The journal Astronomy & Astrophysics is a bit light for May (vol. 698):
Rojas, J. Duprat, J. Dartois, E. et al. Light element isotopic heterogeneities in organic residues that formed by the ion irradiation of ices A34 202451601
Kenworthy, M. A. de Mooij, E. Brandeker, A. et al. Upper limits on CN from exocomets transiting β Pictoris A10 202554073
Christou, A. A. Georgakarakos, N. Marshall-Lee, A. et al. New asteroid clusters and evidence of collisional fragmentation in the L5 Trojan cloud of Mars A42 202553804
Rojas et al. are doing experimental astronomy: trying to simulate, in the lab, processes in space to see if we have a good understanding or not. For the case of organics, bombarded by space radiation, lab work is reasonably close- no brutal pressures or temperatures or other such caveats. In effect, Rojas et al. built a mock comet, like others before them, and now competing with them.
Speaking of comets, we can now study other stars to the level of the disks around them. These circumstellar disks have, in part, formed into comets and asteroids. Of course, we can’t see individual small bodies in other systems- we are speaking in broad terms about the collective belts of bodies. Based on spectroscopy, Kenworthy et al. speak broadly of β Pictoris’ comets.

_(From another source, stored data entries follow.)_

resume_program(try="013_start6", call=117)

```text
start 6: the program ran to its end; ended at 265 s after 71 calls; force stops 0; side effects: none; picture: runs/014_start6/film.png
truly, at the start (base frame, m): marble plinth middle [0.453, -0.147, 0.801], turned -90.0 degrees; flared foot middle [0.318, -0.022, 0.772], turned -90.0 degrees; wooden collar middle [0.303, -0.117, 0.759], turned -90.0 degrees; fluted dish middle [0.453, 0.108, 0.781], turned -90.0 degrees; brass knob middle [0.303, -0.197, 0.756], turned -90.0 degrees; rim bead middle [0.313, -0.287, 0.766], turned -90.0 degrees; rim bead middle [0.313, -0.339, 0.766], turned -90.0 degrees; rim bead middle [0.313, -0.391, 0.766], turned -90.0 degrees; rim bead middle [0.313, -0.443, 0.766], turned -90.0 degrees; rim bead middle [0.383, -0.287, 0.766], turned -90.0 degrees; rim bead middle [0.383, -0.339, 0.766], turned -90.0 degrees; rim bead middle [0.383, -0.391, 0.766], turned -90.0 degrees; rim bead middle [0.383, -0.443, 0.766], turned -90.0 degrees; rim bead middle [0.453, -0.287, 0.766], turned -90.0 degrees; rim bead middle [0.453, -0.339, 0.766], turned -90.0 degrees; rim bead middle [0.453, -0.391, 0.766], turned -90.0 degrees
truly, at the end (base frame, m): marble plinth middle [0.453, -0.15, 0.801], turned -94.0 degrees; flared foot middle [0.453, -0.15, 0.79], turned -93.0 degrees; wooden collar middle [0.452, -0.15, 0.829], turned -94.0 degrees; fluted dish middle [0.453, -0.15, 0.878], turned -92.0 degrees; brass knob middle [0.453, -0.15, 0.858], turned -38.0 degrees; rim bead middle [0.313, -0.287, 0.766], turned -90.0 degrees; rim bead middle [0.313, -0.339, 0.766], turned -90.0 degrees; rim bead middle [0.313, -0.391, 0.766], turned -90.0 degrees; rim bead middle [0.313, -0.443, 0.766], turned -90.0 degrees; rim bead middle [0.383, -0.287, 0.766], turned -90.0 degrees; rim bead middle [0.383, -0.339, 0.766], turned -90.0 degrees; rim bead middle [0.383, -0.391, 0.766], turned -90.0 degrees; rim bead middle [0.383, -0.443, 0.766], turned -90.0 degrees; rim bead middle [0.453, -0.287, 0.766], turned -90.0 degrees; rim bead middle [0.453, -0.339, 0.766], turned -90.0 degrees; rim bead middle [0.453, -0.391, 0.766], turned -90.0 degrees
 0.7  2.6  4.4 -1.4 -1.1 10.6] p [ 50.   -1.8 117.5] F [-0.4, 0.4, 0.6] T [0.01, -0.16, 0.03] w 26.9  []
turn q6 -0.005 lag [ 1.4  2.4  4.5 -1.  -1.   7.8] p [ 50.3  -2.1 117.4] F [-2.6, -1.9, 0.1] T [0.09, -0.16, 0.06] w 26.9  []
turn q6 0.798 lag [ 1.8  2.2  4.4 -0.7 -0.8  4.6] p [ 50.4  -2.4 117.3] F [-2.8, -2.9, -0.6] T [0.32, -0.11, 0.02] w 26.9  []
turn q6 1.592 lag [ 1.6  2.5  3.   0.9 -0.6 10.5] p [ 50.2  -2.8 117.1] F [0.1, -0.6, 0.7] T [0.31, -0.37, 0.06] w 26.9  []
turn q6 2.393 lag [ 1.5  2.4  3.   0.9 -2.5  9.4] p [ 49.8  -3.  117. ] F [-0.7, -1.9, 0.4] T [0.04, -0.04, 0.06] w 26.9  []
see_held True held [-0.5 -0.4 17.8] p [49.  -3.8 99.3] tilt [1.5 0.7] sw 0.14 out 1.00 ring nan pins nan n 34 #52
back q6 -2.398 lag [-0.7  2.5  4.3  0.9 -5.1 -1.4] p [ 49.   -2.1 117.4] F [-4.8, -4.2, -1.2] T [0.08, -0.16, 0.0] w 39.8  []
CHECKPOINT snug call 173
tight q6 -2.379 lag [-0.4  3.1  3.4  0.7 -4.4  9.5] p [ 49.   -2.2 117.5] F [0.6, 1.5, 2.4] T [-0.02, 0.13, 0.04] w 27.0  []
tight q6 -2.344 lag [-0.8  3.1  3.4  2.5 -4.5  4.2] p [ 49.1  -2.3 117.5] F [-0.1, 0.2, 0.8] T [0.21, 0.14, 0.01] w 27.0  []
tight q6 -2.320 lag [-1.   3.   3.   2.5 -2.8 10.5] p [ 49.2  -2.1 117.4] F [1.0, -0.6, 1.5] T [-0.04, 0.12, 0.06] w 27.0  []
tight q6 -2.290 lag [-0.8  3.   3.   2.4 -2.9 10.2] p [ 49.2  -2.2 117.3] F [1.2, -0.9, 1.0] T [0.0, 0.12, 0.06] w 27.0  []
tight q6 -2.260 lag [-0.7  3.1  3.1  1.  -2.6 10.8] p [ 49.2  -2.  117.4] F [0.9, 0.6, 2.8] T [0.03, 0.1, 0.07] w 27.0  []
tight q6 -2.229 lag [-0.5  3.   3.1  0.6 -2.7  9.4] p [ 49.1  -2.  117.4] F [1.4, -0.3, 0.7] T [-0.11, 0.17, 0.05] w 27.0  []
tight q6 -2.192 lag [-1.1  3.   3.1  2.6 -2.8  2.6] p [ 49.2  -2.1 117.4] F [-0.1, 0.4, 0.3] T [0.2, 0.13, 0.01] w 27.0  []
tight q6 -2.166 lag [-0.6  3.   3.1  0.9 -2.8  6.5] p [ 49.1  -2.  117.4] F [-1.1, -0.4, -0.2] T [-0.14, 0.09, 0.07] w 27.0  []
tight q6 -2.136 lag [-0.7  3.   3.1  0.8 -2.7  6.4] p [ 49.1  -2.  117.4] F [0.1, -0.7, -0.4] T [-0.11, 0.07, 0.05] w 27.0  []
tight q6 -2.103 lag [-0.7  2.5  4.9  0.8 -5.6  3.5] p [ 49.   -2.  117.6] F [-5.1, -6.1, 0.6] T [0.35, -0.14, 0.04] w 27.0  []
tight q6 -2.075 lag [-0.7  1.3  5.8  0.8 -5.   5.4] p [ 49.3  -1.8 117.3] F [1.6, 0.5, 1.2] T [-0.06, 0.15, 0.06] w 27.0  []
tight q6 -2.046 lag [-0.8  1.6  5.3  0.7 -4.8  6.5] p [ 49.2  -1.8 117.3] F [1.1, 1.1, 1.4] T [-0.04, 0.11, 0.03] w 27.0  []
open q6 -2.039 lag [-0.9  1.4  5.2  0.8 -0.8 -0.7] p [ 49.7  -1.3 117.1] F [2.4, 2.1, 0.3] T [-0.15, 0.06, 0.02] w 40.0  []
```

A bit more down-to-Earth: there are partial or thin “belts” of small bodies in commensurate orbits with Earth, Mars, etc. In the case of Mars (near Earth and Jupiter, with their higher masses and gravities), very few such orbits are long-term stable, and nontrivially populated. But two spots, the leading/trailing Trojan (Lagrange) points, have asteroids in them: Trojan asteroids of Mars. As our telescopes get better and better, we can spot more and more small bodies. Christou et al. have spotted such Mars Trojans; we can (they claim) start to say things about them at the level of populations and statistics.